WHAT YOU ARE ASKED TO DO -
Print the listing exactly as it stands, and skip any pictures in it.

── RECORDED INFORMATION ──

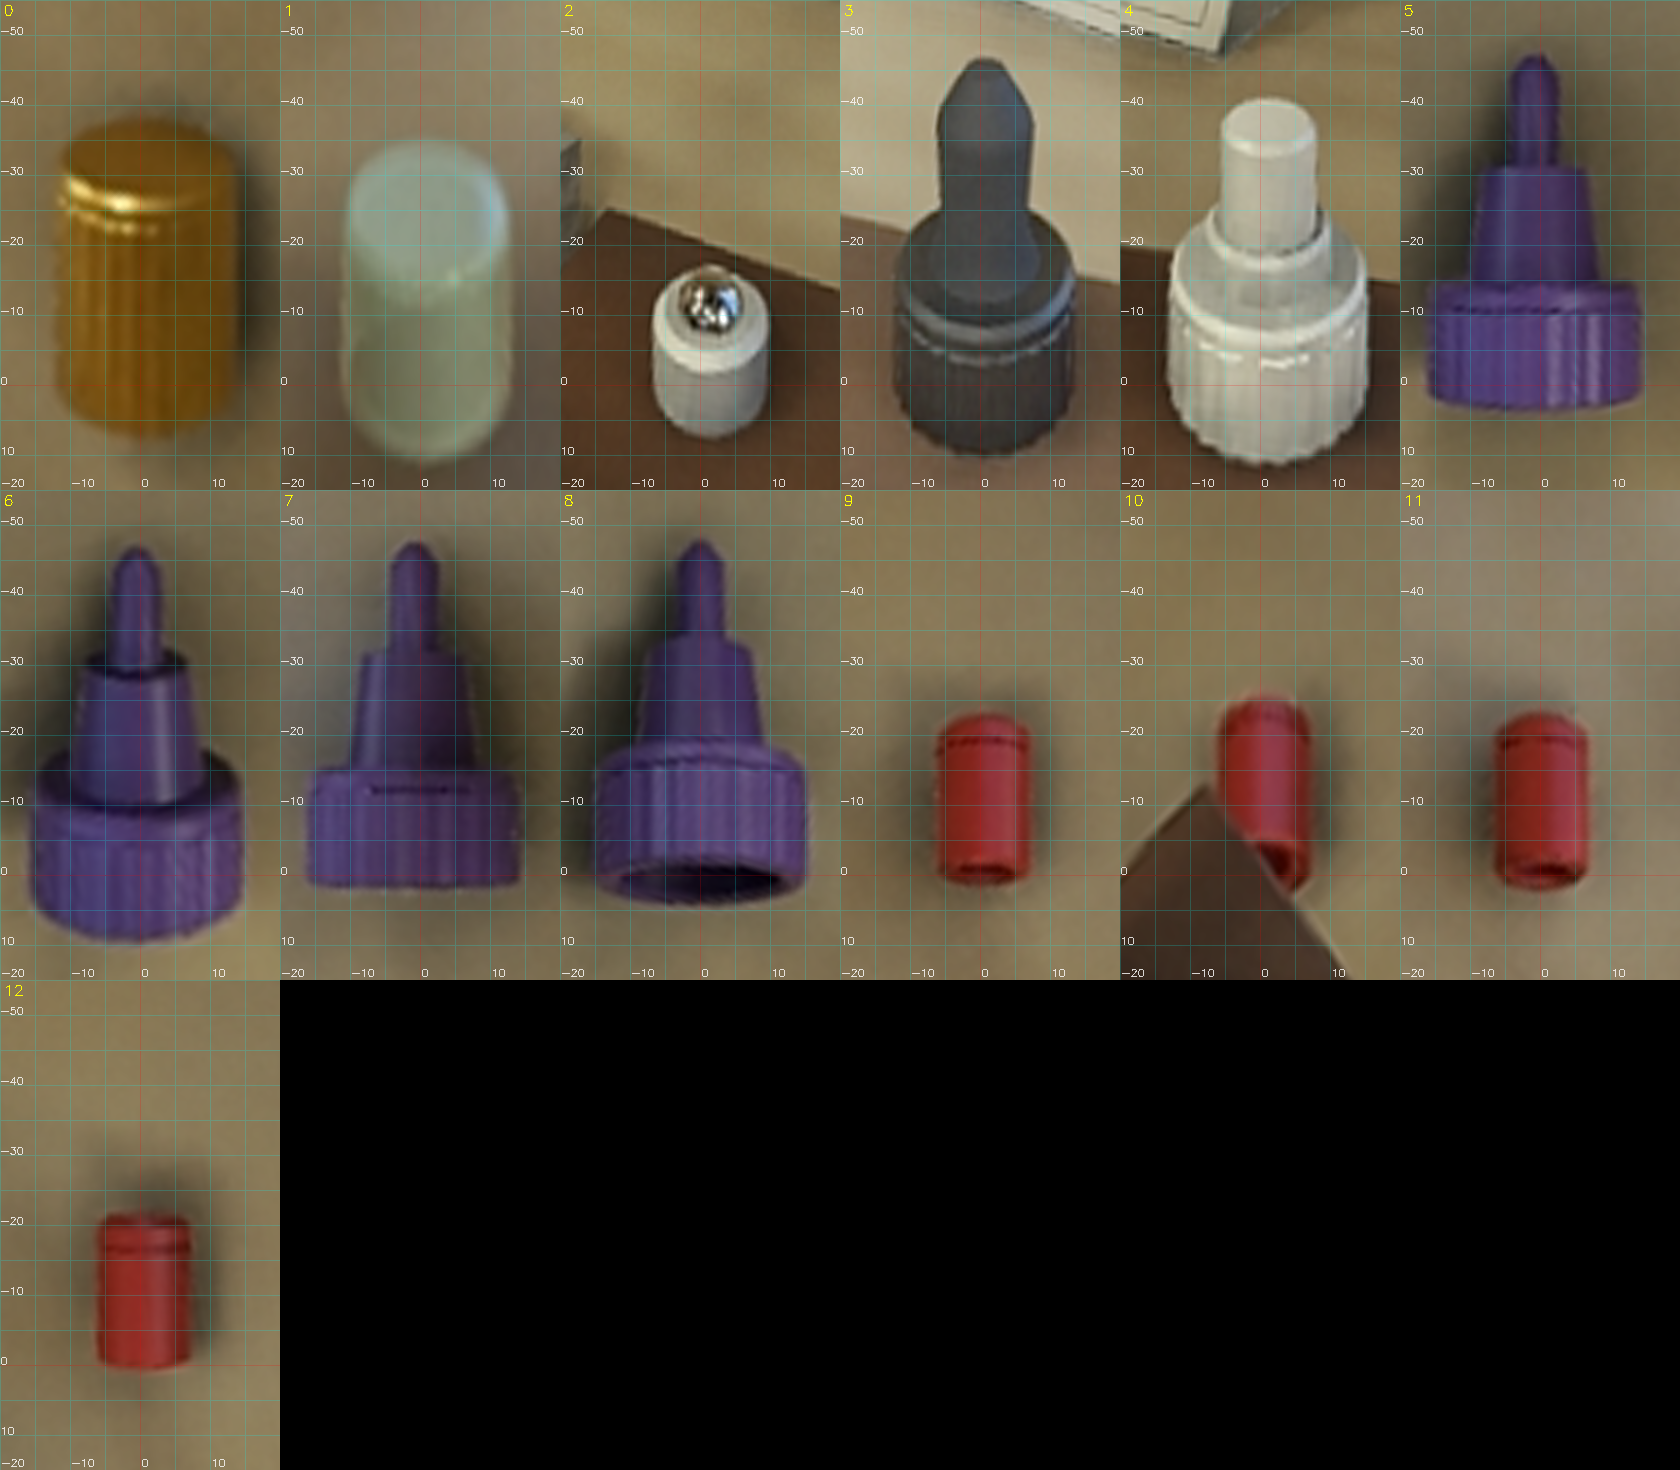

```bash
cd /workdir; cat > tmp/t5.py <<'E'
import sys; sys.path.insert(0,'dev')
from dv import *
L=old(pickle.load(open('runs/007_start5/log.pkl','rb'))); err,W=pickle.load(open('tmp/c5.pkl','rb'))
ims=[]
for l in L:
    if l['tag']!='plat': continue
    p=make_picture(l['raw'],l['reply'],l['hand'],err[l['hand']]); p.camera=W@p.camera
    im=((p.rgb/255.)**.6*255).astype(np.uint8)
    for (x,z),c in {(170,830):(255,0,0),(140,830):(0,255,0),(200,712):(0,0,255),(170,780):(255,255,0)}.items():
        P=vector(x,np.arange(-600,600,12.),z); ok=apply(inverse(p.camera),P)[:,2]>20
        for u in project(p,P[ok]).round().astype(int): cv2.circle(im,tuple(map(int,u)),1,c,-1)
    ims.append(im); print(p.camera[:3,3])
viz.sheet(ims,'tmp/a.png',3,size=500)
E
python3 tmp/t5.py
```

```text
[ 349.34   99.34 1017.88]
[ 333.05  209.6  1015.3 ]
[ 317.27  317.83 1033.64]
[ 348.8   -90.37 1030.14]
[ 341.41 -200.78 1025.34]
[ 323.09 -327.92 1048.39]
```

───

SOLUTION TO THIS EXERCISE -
```bash
cd /workdir; cat > tmp/t5.py <<'E'
import sys; sys.path.insert(0,'dev')
from dv import *
L=old(pickle.load(open('runs/007_start5/log.pkl','rb'))); err,W=pickle.load(open('tmp/c5.pkl','rb'))
ims=[]
for l in L:
    if l['tag']!='plat': continue
    p=make_picture(l['raw'],l['reply'],l['hand'],err[l['hand']]); p.camera=W@p.camera
    im=((p.rgb/255.)**.6*255).astype(np.uint8)
    for (x,z),c in {(170,830):(255,0,0),(140,830):(0,255,0),(200,712):(0,0,255),(170,780):(255,255,0)}.items():
        P=vector(x,np.arange(-600,600,12.),z); ok=apply(inverse(p.camera),P)[:,2]>20
        for u in project(p,P[ok]).round().astype(int): cv2.circle(im,tuple(map(int,u)),1,c,-1)
    ims.append(im); print(p.camera[:3,3])
viz.sheet(ims,'tmp/a.png',3,size=500)
E
python3 tmp/t5.py
```

```text
[ 349.34   99.34 1017.88]
[ 333.05  209.6  1015.3 ]
[ 317.27  317.83 1033.64]
[ 348.8   -90.37 1030.14]
[ 341.41 -200.78 1025.34]
[ 323.09 -327.92 1048.39]
```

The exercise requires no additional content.